Mosqueing it up
The inspiration for this title comes from a recent post by OneFemaleCanuck (a website I sorely missed over the last few weeks, that is until last night). Anyway, I have been going to the mosque almost regularly after my first few days in Doha. Infact, as I type this post, I am hoping to kill time till Fajr, which is the arabic name for the prayers at dawn.
[Let me just give you a basic overview of 'namaz' or prayer, just so I don't have to revert to brackets every few sentences. Muslims are supposed to pray five times a day; at dawn (fajr), then again when the sun is at its zenith (zuhr), when the sun is halfway between zenith and sunset (asr), at sunset (maghrib), and lastly, when the night has set in (isha). As you can probably tell, the times for prayer are different everday, just as the sun has different timings everyday. When it is time to pray, the muezzin (usually a junior to the mualvi) recites the call for prayer (azan) which is broadcast through loudspeakers for everyone in the neighbourhood to hear. Between that azan and the prayers starting, most people perform Wodhu, which is basically washing up and cleaning yourself. The actual prayers start twenty minutes later, and are led by the mualvi. The prayers that the mualvi leads are called Farz (as in, compulsory), after that everyone splits up and prays by themselves, those prayers with a few exceptions are called Sunnah. I think that should suffice as a good synopsis for now.]

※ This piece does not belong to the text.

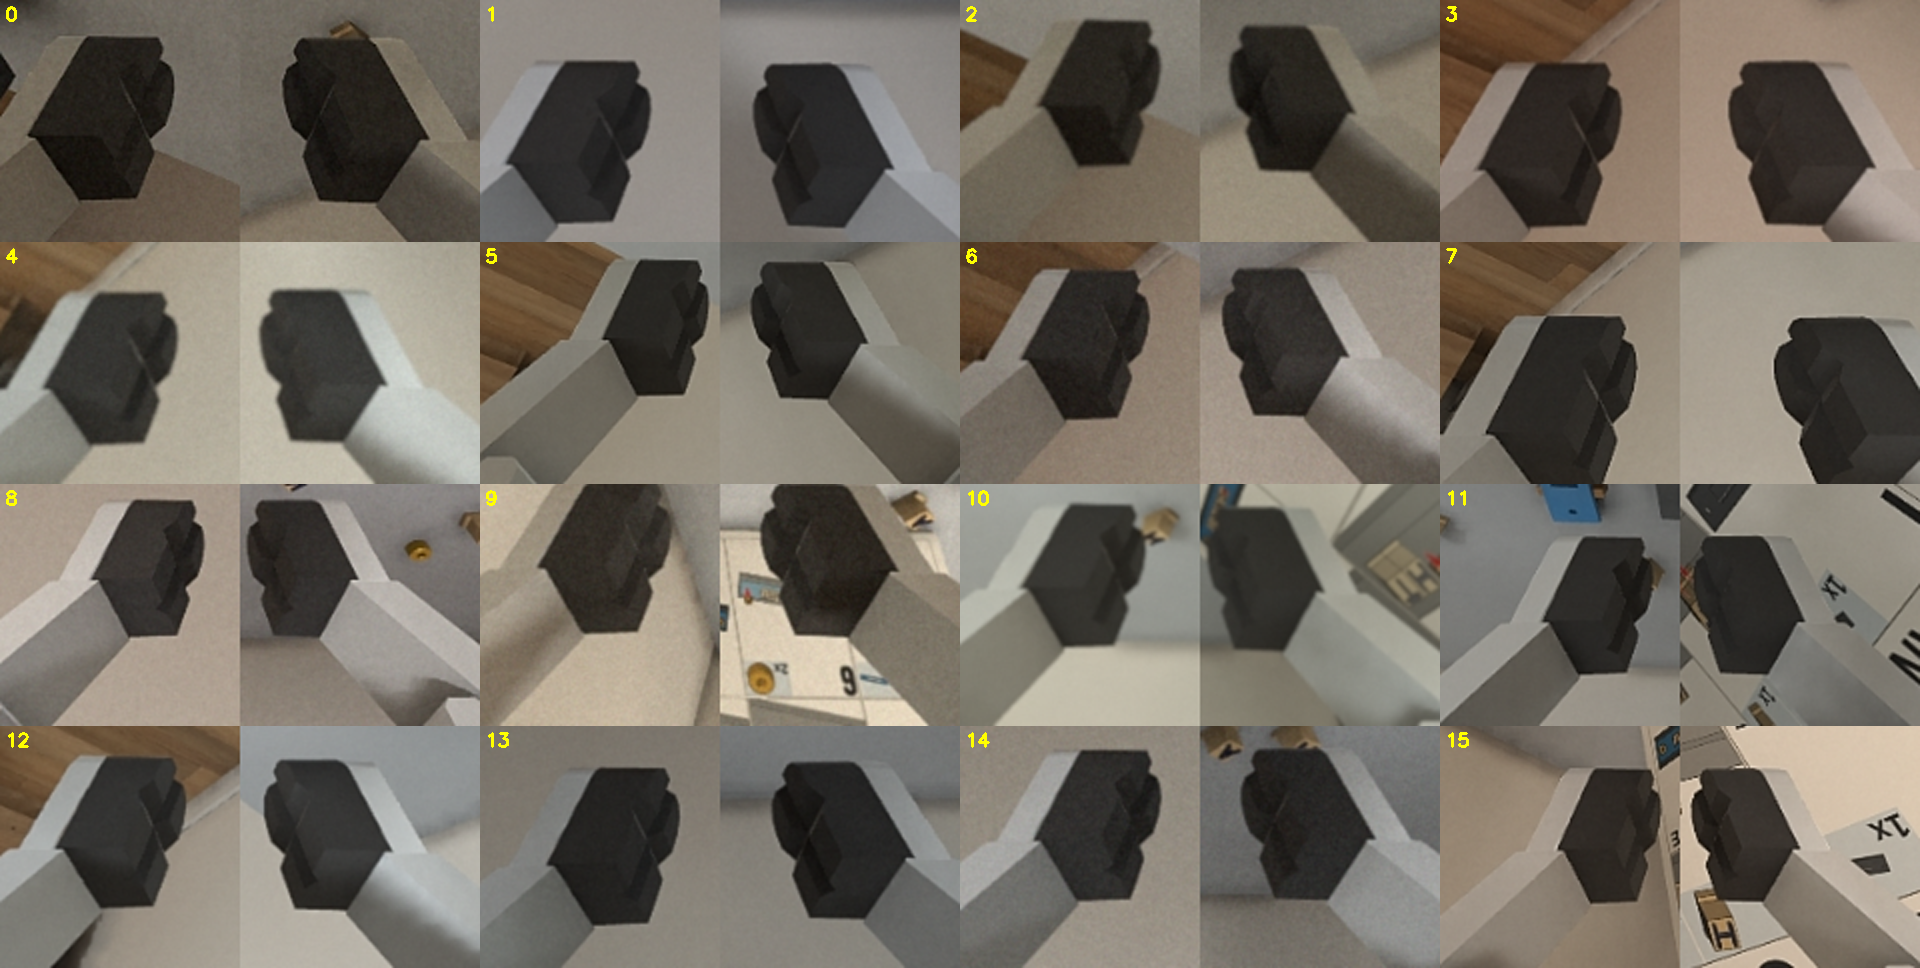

There is something magical about the azan which attracts me. I have neglected my prayers for years now but its pretty hard to talk yourself out of praying when the mosque is just a hundred metres away from your doorstep and half that distance is covered by the elevator.
Seeing grown men run through the streets hoping to get to the mosque before the mualvi begins the prayers is amazing. What else do men run after with such dilligence five times a day? Businessmen leave their stores open and walk away to the mosque for a half hour, willing to sacrfise their livelihoods not to mention their cash registers. It used to surprise me as a kid, but now, as an adult, when I have seen how the world works, it astounds me. everything from bakeries, Air conditioning repair shops, grocery shops and resturants are left as soon as the azan sounds. No regard is given to anything else but God, their belief and their actions are not only surprising but spellbinding; I was in awe during my first few days as I watched this scene unfold from my third floor balcony.
Inside the mosque, its another scene of wonder. Men from all over.. Nepal, Bangladesh, Pakistan, Afghanistan, Syria, Egypt, India, Saudia and now even Canada form neat rows to subjugate themselves to a higher power. Men that would have cursed each other for some reason or the other just moments before now shake hands with people they sit next to after prayer, genuine love for their brethren in their eyes.
An old man looked at me today with the most piercing glance I have ever felt, all he said was Assalaam-alaikum. Walaikum-asalaam my brother.
Age does not matter, height does not matter, the dress a person wears holds no bearing, a man's stature is of no consequence- here they are all muslims, subjects of Allah celebrating His glory.
Even after the prayers are over, men sit in the mosque reading the Quran, some out loud, some to themselves. Today, while praying the Sunnah, I caught a man falling to his knees in anguish, crying out loud for mercy, to a diety that exists only in his mind, let me reword that, he asked for forgiveness, wept in front of others to a concept- the mere concept of God. Even if looked upon with the most skeptical of eyes, the scene was enough to make you intake a sharp breath. People around him, ran to his 'aid', helped him to sit up and consoled him, Allah is merciful, all forgiving, all loving.
I must sound like a tool, especially to those who know me. But, I am awed by the scene that unfolds before me everyday almost five times a day. Sure, there is a monotony to it. And yes, sometimes it does seems fruitless, but the faith of everyone around you, even those that are doing much worse than you and I, is enough to make the most skeptical of people sit up and take notice.
postscript:
Today was the first day I prayed at Fajr since I got back to Doha. Fajr fell at 4:28 am today. I walked into to the mosque to a sight I wasn't prepared for. The place was as full as it is at Isha, which is probably the easiest prayer to attend since it falls after everyone is off work and before dinner (most people have dinner here around 9pm). I have forgotten so many things about Islam, but a word came to my mouth from the depths of my psyche, Subhanallah. In rough translation, it means glory be to Allah. I was surprised that so many people showed up, you could tell that it was taking a toll on some of them too. As I walked in, a man was sleeping by the door, he had woken up, washed himself (wodhu) and walked to the mosque only to sit down and doze off before the prayer began, trying to squeeze every inch of sleep out before his day began. Thats the difference for muslims, they don't look upon praying five times a day as a chore, its a part of life. It happens every day for the entirety of your life, and after a few weeks of the routine, you get used to it; It doesn't seem that arduous a task. A lot of people make Islam out to be this tradition ridden religion in which everything has to be done properly, but that guy who slept for 2 minutes before the prayers probably doesn't see it that way. After all, he did show up and probably does every day.